Frost noted that in the USPSTF's evidence review, there were two studies that evaluated the benefit of treating screen-detected PAD, one with daily aspirin and the other with exercise. However, neither study showed any benefit.
"It's important to remember that the vast majority of patients with PAD have risk factors for heart disease: current smoking, high blood pressure, high cholesterol level or type 2 diabetes," she said. "Family physicians are already helping their patients to control these risk factors and promoting healthy lifestyle choices. A positive or negative ABI shouldn't change that."
The second USPSTF draft recommendation looked at whether adding certain nontraditional risk factors to traditional CVD risk models could improve risk assessment for CVD in asymptomatic adults.
Traditional CVD risk assessment tools used to inform treatment to prevent CVD events through risk factor modification, such as the Framingham Risk Score, the Pooled Cohort Equations or similar models, are based on age, race/ethnicity, gender, diabetes, smoking status, cholesterol levels and blood pressure.
The task force examined evidence regarding use of three nontraditional CVD risk factors -- the ABI, high-sensitivity C-reactive protein (hs-CRP) and coronary artery calcification (CAC) score -- ultimately concluding that the evidence was insufficient to assess the balance of benefits and harms of adding these three factors to traditional risk assessment for CVD in asymptomatic adults to prevent CVD events -- an "I" statement.
"While there is some evidence that ABI, CAC and hs-CRP can slightly improve clinicians' ability to define risk, the amount of improvement is not large or precise enough to help clinicians make better treatment or care decisions to prevent heart attack or stroke," said task force member Seth Landefeld, M.D., in the news release. "More research is needed to understand the benefits and harms of using these three nontraditional risk factors in addition to the traditional risk factors for assessing CVD risk."

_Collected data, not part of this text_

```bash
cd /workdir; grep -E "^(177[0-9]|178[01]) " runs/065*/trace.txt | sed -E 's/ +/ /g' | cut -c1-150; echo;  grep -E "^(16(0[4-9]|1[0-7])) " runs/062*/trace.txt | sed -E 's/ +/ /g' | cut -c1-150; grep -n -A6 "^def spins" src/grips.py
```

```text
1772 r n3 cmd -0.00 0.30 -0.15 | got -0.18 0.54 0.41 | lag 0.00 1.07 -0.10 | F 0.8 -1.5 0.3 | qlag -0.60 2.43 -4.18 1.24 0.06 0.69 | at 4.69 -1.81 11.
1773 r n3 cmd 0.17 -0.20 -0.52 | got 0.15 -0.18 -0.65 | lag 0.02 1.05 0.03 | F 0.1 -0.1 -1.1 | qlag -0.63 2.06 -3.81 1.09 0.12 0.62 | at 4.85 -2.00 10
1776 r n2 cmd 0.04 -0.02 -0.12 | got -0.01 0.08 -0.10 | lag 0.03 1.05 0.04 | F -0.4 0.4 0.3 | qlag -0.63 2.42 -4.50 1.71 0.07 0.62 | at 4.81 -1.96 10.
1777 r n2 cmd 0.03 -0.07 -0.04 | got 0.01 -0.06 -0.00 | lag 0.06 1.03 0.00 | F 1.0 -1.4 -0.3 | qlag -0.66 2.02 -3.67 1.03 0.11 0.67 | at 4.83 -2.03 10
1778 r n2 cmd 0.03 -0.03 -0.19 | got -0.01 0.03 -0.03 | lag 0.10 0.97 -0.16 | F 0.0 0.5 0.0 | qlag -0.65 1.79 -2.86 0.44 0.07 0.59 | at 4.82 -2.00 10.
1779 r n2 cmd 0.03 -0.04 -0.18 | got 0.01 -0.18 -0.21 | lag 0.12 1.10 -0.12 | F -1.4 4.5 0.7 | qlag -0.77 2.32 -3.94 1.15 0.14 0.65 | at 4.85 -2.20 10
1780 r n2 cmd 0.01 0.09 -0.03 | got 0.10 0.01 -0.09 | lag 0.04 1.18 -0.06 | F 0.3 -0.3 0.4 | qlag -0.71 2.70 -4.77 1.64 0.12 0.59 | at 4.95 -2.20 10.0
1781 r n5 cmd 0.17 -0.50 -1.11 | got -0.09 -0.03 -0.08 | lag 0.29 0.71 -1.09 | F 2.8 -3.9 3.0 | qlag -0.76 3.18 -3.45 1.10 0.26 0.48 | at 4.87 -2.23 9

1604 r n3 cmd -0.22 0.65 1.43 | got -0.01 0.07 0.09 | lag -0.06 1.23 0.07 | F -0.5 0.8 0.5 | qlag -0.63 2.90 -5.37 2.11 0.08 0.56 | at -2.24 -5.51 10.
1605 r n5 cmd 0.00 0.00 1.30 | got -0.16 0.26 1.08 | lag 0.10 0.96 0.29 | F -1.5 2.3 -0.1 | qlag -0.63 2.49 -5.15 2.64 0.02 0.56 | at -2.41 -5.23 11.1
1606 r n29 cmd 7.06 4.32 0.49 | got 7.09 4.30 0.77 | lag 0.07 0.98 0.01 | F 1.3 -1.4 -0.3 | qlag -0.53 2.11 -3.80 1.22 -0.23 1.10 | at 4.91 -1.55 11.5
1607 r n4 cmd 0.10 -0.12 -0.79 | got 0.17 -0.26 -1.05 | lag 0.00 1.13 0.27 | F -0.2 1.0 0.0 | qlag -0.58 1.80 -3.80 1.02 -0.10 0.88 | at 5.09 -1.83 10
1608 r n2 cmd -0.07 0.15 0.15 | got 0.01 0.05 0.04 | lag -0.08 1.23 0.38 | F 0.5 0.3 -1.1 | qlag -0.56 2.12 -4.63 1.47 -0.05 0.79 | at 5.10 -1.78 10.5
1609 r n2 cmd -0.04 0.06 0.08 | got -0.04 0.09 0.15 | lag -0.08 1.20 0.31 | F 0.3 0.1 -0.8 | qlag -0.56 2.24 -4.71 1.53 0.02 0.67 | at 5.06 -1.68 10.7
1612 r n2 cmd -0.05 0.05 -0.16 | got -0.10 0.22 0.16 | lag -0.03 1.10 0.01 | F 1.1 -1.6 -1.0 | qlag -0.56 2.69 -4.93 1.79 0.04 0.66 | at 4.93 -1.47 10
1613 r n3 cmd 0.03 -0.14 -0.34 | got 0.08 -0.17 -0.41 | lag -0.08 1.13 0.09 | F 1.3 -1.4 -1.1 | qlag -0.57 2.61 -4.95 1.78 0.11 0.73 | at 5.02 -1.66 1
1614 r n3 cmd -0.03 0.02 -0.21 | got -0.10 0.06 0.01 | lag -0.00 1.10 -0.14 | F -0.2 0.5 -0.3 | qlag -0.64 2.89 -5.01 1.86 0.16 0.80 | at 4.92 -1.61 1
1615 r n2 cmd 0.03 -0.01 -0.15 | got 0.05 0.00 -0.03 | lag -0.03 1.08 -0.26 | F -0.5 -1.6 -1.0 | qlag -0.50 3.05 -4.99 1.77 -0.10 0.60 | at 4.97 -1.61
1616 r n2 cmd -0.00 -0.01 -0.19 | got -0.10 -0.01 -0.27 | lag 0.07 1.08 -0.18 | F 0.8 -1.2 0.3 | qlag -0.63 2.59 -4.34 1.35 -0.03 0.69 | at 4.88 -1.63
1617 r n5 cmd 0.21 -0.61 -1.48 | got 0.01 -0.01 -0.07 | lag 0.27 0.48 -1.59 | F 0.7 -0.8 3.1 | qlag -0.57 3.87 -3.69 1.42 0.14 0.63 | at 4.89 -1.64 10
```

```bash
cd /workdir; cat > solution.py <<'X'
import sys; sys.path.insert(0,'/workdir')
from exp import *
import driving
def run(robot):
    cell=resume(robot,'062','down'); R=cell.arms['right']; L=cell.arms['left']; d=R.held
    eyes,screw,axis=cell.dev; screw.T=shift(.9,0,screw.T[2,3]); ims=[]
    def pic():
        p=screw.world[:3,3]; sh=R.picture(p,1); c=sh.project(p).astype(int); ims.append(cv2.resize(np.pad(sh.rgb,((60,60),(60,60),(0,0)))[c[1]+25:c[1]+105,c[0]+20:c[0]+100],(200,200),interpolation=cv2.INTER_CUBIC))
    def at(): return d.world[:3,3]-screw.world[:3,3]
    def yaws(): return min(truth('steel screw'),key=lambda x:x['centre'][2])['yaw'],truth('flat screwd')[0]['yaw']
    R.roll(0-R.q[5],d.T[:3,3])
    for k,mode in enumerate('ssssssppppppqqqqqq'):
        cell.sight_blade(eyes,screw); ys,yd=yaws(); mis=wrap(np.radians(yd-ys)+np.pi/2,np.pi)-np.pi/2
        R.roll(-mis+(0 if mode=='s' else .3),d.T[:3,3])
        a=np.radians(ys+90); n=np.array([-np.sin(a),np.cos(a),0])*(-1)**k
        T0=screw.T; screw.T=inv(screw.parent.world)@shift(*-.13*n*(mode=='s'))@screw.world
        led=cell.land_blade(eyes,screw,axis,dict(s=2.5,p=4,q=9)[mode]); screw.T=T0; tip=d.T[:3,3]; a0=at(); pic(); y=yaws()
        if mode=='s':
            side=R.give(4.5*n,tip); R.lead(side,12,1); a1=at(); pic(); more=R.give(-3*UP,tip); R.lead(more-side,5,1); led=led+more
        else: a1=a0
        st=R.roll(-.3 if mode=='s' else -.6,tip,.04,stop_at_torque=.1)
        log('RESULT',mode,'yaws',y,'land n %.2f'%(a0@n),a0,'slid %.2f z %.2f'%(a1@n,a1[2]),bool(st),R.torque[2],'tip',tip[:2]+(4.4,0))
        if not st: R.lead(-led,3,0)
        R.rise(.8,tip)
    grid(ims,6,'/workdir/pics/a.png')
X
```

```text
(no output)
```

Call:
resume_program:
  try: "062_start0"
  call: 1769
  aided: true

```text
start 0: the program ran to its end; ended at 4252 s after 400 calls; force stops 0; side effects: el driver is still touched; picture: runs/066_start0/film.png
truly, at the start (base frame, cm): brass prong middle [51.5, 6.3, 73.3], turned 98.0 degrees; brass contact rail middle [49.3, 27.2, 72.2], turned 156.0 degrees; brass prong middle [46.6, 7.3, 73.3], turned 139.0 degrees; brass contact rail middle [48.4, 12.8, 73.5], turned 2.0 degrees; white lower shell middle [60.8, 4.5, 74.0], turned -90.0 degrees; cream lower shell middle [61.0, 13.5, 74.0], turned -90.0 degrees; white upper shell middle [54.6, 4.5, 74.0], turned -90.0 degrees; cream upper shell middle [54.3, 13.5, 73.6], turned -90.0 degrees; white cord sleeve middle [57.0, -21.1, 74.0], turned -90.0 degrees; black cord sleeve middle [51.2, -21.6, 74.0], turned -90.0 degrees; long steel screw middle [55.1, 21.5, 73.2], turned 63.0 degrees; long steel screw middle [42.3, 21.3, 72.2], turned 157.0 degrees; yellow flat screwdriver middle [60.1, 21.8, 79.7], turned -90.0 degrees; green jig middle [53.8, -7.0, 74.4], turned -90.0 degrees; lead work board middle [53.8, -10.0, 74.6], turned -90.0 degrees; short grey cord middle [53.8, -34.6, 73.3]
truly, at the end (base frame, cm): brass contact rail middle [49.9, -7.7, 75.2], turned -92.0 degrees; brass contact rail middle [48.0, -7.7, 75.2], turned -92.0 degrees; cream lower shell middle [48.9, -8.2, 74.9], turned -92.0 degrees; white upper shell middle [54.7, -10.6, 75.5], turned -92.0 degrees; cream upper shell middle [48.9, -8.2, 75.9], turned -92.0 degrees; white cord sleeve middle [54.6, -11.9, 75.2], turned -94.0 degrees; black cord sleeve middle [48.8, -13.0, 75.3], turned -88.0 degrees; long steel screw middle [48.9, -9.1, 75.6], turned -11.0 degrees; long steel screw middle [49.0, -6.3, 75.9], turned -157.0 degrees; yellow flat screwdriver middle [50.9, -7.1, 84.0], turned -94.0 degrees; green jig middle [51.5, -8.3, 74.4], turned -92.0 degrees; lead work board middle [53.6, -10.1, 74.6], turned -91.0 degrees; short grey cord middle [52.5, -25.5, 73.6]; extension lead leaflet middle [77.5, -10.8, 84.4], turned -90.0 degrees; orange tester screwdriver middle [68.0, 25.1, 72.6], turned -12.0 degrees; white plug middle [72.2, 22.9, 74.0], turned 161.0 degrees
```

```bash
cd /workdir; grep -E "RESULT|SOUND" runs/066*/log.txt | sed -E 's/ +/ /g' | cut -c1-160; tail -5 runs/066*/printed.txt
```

This draft recommendation statement updates and is consistent with the USPSTF's 2009 final recommendation statement. At the time, the AAFP mirrored this guidance in its own recommendation.
Diagnosis and treatment of CVD is keenly important, according to Frost, because it's the leading cause of death in adults.
"While traditional risk factors help determine who is at increased risk, they are by no means perfect," she said. "The addition of other risk factors has the potential to more clearly define who is at risk, allowing clinicians to focus treatment on those at highest risk and avoid treatment and its potential harms in others.
"However, at this point, these nontraditional risk factors may offer a small improvement in the ability to identify patients at increased risk, but there is not currently evidence that this improves patient outcomes."
Frost said because these tests are being promoted to the public, family physicians need to be able to counsel their patients about any potential benefits and harms.
The USPSTF listed the primary potential harm of adding nontraditional risk factors to CVD risk assessment as low-dose radiation exposure from CAC score measurement. More general potential harms are false-positive test results and subsequent invasive diagnostic procedures, such as coronary angiography.
The USPSTF is inviting comments on its draft recommendation statement and draft evidence review on screening for PAD and CVD risk assessment with the ABI, as well as on its draft recommendation statement and draft evidence review on CVD risk assessment with nontraditional risk factors.
The public comment window for each of the draft recommendations and draft evidence reviews is open until 8 p.m. EST on Feb. 12. All comments received will be considered as the task force prepares its final recommendation.
The AAFP will review the USPSTF's draft recommendation statements and supporting evidence and provide comments to the task force. The Academy will release its own recommendation on the topic after the task force finalizes its guidance.